Censo 2010: diálogo com a mídia e a população é fundamental

A participação da sociedade civil e da mídia no processo de construção do Censo de 2010 é fundamental para avançar na discussão sobre o tema. Esta foi a principal conclusão tirada dos debates realizados no seminário “Censo 2010: O papel da mídia e o impacto na opinião pública sobre os desagregados de raça e etnia”, promovido pela Comissão de Jornalistas Pela Igualdade Racial (Cojira-Rio), no dia 9 de dezembro, no auditório do Sindicato (SJPMRJ).

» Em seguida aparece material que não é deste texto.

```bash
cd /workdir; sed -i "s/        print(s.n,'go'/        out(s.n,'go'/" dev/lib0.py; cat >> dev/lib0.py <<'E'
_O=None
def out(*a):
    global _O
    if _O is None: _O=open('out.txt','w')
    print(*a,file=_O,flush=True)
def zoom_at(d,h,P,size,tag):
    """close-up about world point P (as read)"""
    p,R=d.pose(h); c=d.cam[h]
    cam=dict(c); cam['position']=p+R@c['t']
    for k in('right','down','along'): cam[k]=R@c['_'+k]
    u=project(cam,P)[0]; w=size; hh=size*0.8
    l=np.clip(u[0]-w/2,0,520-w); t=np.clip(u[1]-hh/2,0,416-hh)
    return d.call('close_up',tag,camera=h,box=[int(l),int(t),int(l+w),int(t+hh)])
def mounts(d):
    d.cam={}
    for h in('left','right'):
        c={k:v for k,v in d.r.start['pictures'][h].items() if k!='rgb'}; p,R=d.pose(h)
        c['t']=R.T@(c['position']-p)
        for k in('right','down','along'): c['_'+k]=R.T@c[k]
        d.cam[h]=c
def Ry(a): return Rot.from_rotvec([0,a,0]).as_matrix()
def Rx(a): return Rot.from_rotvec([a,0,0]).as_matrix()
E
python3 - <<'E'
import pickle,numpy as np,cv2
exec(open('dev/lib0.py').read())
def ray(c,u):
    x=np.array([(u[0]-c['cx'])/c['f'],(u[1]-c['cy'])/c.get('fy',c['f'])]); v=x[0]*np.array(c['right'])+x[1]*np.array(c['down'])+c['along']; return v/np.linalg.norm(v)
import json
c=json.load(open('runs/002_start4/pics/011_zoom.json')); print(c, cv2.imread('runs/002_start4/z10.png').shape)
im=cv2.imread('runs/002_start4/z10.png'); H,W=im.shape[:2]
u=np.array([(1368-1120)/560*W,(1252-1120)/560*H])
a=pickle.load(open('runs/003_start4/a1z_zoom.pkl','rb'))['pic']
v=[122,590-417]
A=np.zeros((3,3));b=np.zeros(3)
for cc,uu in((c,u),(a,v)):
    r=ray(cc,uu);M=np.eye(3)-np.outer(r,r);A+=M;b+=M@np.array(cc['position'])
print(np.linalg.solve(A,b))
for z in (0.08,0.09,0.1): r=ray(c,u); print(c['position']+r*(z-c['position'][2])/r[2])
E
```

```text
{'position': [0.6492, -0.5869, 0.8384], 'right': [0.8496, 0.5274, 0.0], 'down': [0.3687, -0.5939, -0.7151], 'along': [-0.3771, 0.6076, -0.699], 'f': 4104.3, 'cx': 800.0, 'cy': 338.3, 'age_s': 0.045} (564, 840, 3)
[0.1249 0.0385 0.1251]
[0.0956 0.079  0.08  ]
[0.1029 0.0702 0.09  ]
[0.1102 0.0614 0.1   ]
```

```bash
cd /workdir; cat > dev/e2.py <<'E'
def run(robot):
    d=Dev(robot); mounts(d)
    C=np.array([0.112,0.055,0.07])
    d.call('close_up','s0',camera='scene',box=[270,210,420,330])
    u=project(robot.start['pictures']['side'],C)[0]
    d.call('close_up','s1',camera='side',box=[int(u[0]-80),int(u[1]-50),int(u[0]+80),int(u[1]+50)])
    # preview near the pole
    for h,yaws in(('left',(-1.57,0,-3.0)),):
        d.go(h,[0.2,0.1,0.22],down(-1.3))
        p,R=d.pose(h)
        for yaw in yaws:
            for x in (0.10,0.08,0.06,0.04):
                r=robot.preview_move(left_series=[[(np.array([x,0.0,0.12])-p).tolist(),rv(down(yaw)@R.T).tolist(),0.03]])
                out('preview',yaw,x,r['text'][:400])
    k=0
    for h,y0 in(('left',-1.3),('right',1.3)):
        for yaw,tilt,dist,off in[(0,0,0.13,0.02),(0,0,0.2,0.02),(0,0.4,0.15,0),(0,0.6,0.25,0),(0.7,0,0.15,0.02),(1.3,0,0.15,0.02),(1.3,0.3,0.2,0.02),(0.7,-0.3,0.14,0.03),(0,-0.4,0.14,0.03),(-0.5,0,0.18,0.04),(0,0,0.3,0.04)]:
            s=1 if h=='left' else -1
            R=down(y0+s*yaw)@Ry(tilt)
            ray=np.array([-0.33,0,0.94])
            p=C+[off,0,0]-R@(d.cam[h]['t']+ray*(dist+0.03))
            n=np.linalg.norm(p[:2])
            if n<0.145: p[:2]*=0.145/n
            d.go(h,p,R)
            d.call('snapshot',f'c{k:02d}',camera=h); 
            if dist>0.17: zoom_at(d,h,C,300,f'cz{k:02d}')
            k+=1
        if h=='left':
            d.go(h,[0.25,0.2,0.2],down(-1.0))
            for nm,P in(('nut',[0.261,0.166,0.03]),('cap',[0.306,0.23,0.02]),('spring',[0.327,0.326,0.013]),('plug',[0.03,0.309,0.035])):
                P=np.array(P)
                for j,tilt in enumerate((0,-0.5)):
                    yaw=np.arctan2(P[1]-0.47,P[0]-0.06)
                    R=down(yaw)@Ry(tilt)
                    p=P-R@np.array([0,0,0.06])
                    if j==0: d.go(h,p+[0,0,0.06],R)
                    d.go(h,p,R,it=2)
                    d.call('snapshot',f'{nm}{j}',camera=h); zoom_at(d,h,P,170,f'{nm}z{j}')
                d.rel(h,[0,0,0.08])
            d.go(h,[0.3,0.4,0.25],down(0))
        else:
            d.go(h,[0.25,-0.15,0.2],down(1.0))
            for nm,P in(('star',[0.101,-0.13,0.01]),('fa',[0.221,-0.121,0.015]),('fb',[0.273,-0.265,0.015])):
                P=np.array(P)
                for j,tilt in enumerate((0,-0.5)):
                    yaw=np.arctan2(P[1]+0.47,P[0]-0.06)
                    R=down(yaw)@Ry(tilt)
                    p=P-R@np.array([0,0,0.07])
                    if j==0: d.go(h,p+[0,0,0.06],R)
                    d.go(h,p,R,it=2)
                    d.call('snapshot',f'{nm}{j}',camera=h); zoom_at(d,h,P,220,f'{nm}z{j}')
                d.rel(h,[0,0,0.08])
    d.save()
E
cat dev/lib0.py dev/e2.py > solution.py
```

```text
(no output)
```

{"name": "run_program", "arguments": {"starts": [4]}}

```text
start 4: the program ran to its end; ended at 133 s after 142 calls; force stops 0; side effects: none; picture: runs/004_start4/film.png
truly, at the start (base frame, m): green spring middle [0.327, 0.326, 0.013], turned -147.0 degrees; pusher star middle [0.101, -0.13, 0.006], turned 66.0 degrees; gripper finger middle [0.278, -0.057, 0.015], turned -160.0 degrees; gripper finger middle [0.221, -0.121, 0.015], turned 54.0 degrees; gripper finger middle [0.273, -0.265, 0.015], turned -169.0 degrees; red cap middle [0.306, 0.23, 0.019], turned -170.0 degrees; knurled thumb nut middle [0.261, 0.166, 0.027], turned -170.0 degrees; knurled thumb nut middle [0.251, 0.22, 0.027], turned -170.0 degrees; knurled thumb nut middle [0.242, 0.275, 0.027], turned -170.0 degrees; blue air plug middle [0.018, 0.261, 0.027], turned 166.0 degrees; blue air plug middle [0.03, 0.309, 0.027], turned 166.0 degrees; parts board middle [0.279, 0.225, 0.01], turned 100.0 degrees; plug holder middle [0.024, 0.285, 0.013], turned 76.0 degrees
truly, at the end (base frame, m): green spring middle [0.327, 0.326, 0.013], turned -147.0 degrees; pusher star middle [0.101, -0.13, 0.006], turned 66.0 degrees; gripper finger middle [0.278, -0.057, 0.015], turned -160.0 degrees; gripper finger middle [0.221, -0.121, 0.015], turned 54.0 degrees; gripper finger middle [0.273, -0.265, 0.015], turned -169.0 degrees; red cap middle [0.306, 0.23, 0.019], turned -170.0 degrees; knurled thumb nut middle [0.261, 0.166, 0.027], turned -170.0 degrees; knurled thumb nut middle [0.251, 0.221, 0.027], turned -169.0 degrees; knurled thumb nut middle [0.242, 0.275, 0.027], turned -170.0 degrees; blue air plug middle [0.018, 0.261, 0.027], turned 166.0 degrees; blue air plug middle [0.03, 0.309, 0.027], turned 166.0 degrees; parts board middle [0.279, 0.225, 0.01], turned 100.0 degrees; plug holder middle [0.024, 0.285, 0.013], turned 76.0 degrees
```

Sensibilizar a imprensa para divulgação dos dados desagregados de raça e etnia revelados pelo Censo 2010 será um grande desafio. Para discutir como incluir a questão na agenda da mídia, os palestrantes do seminário chamaram atenção para a importância dos veículos de comunicação começarem a se preparar imediatamente, inclusive para compreender os motivos das desigualdades sociais que devem ser apresentadas pela pesquisa nacional.

Atenção para divulgação
A representante da TV Brasil, a jornalista da Empresa Brasil de Comunicação (EBC), Marcia Manga, avaliou como fundamental que a própria assessoria de imprensa do IBGE destaque os dados desagregados. E lembrou que documentos devem ser enviados às redações com informações da pesquisa, antes da divulgação oficial do censo.
“Receberemos um release do IBGE com vários dados e com base nesse documento prepararemos as reportagens. Caso a assessoria de imprensa encubra esses números, podemos não prestar atenção e não divulgar”.
Embora avalie que a divulgação do perfil racial da população possa ajudar a explicar desigualdades, Marcia comentou que para os jornalistas que não acompanham a complexa temática racial no país, esse trabalho pode ser mais difícil. “Temos que vender uma pauta, uma ideia para o noticiário. E para quem não é engajado, observar a relevância desses dados é mais complicado”, reconheceu.

Abordagem qualificada
A mediadora do debate, a jornalista da Cojira-Rio, Angélica Basthi, aproveitou os comentários da representante da TV Brasil para destacar que desde agora as redações precisam começar a tratar da questão, promovendo um processo de conscientização sobre a auto-identificação.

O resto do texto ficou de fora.